On August 10, Avianca’s Board of Directors approved the filing of the company’s reorganisation plan with the US Bankruptcy Court for the Southern District of New York. The plan outlines Avianca’s proposal to satisfy pre-bankruptcy obligations to creditors, while its disclosure statement describes the terms of the plan and the corresponding approval process.
Avianca describes this moment as an “important milestone” as the company continues toward the successful completion of its financial and operational restructuring. Avianca maintains that it has made significant progress in repositioning and simplifying the business with the adoption of more competitive pricing for passengers, continuing its aircraft reconfiguration process, expanding network routes both domestically and internationally as well as securing long-term labour agreements and strengthening relationships with pilots and other employee groups.
The next step in the Chapter 11 process will be a hearing for the United States Bankruptcy Court to consider the approval of the Disclosure Statement, which is scheduled for September 14, 2021.

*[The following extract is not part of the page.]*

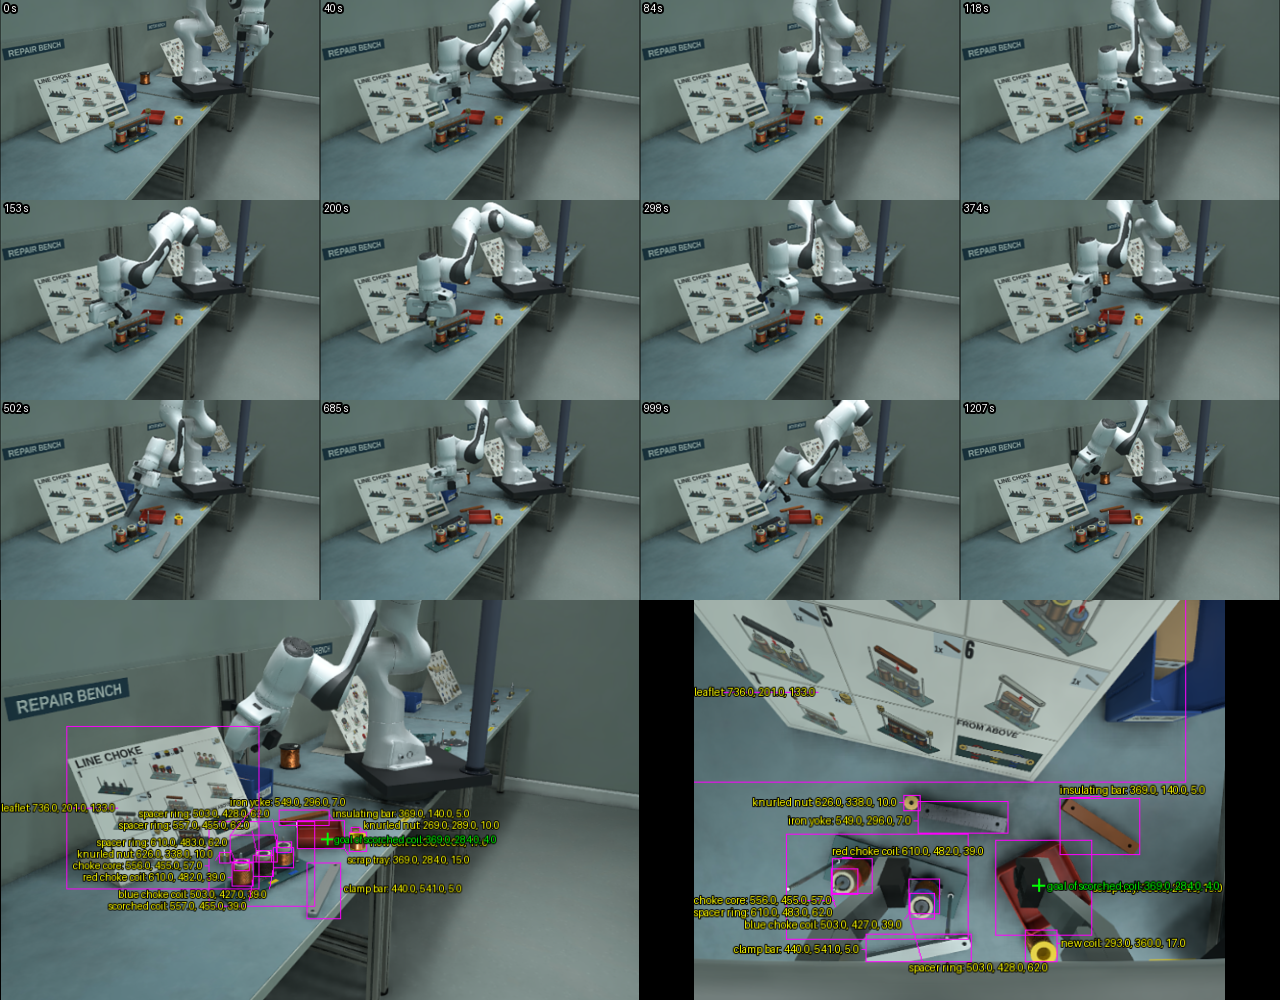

In July, the court approved Avianca’s DIP-to-exit facility that would seek an amendment to its existing DIP documents to provide for two new tranches of loans or notes, which would refinance in full its existing $1.4 billion “Tranche A” DIP obligations, provide approximately $220 million in additional liquidity and convert into long-term debt financing upon Avianca’s emergence from Chapter 11.
Avianca stated in July that it had already received two financial commitments for replacement DIP financing and long-term financing upon its emergence from Chapter 11.

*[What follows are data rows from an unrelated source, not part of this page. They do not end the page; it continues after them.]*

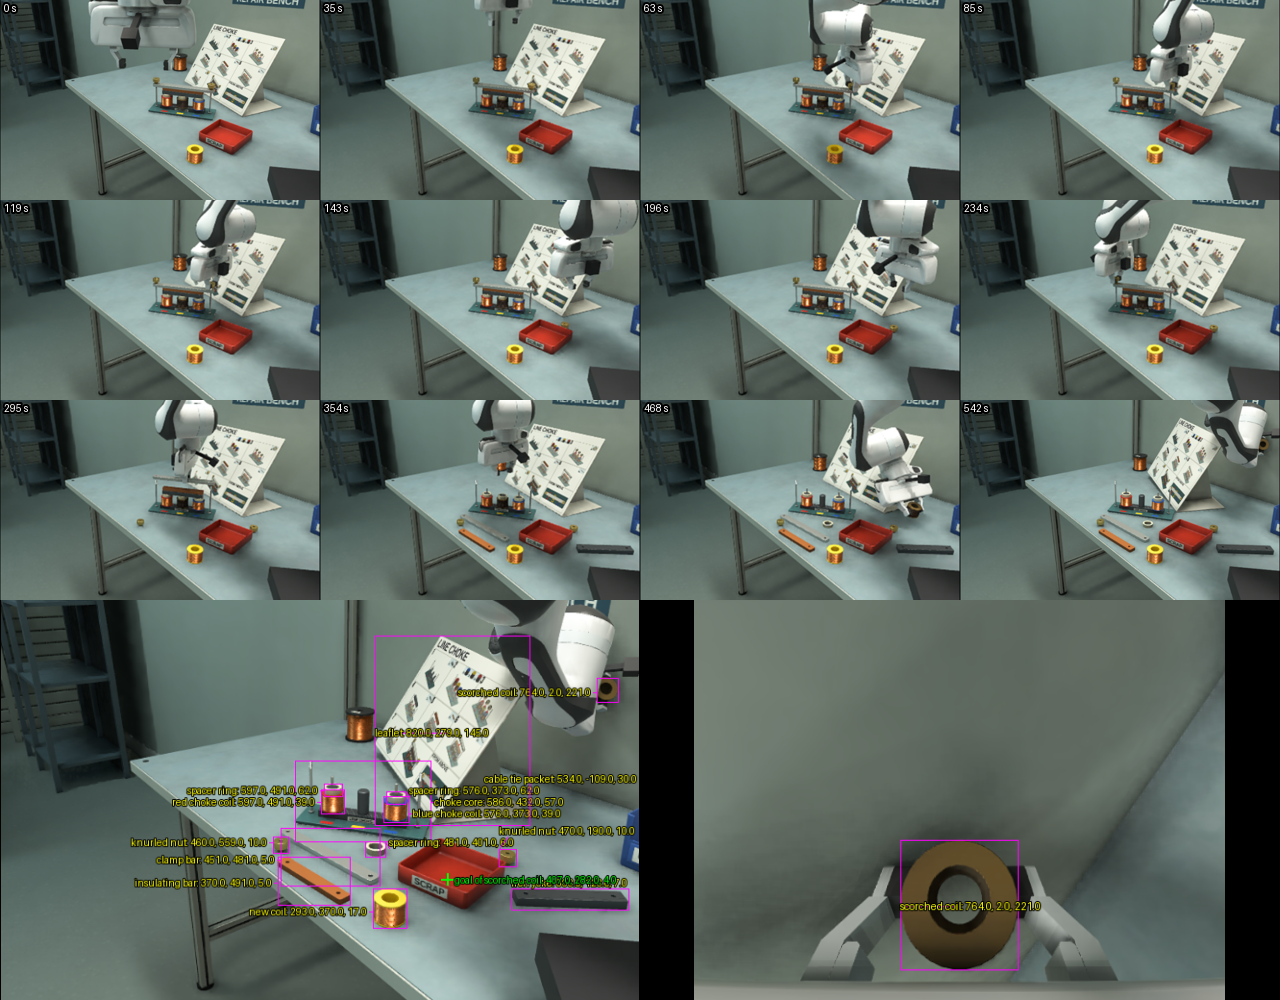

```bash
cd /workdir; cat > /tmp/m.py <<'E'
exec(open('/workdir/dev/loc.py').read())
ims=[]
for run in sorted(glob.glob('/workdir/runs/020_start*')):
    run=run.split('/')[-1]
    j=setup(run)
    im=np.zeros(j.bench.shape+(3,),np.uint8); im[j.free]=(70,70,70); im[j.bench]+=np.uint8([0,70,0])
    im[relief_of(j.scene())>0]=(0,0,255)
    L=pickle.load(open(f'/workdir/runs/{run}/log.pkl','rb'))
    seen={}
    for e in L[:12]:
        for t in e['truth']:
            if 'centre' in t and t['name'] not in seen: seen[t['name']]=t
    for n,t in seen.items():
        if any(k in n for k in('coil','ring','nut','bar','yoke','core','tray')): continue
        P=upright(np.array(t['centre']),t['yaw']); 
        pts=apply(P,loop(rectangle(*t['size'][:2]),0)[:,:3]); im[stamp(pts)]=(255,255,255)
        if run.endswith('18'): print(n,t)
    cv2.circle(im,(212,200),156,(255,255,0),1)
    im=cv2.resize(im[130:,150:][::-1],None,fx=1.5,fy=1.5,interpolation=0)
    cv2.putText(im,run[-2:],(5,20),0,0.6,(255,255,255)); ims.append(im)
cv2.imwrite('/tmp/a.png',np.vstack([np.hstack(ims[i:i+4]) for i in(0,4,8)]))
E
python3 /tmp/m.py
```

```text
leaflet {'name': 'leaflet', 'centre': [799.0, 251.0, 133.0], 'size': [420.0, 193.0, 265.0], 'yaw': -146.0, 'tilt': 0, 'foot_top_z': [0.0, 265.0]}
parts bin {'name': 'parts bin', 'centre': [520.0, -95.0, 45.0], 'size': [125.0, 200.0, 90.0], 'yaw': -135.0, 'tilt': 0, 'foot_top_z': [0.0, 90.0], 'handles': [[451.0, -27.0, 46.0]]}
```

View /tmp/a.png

Meanwhile, the United Nations issued a stark warning on climate change this week with a call for immediate large-scale action on cutting emissions. The Intergovernmental Panel on Climate Change's report put the blame "unequivocally" on human activity and U.N. Secretary-General António Guterres said the findings were a "code red for humanity".
More and more companies are being pressured by investors to cut carbon emissions and disclose plans to net zero by 2050 but it is now being proposed that the US Securities & Exchange Commission (SEC) will require all listed firms to report climate data. The SEC as well as other regulators around the world are looking at establishing criteria for ESG investment funds or products.
The Biden Administration is reported to be considering a bipartisan infrastructure bill that includes meaningful climate legislation, which will include a push to electrify the auto industry as well as including targets for airlines to fly on 100% sustainable aviation fuel (SAF) made from renewable sources. Sources state that the proposals may also include incentives to support private-sector production of SAF and other methods to reduce carbon emissions from the aviation industry.
The SAF topic has been hotting up for some months now as is the debate over the shortage of production, inadequacy of existing infrastructure, not to mention the cost. The global industry – in a normal year – consumes about 106bn gallons of jet fuel every year, which is expected to rise to more than 230bn gallons by 2050. In contrast, SAF production stands at approximately 60 million gallons per year, with plans for this to rise to 746 million gallons next year and 1bn gallons by 2025. However, with additional investment and increased adoption by airlines using 100% SAF rather than the preferred 50/50 blend with jet fuel, this could be increased substantially. Of course, anything more than a 50/50 blend would require adapted engines – another expense airlines can ill afford at the moment.
Airlines are tuned to cost reductions at the moment and have always been keenly aware of the fluctuations in the price of oil. Due to the low production, SAF prices are currently about five times higher than prices for conventional jet fuel. Even though Europe and the US are considering tax credits for the adoption of SAF over conventional fuel, there remains little support for the switch outside of those areas and for a global market that presents a problem.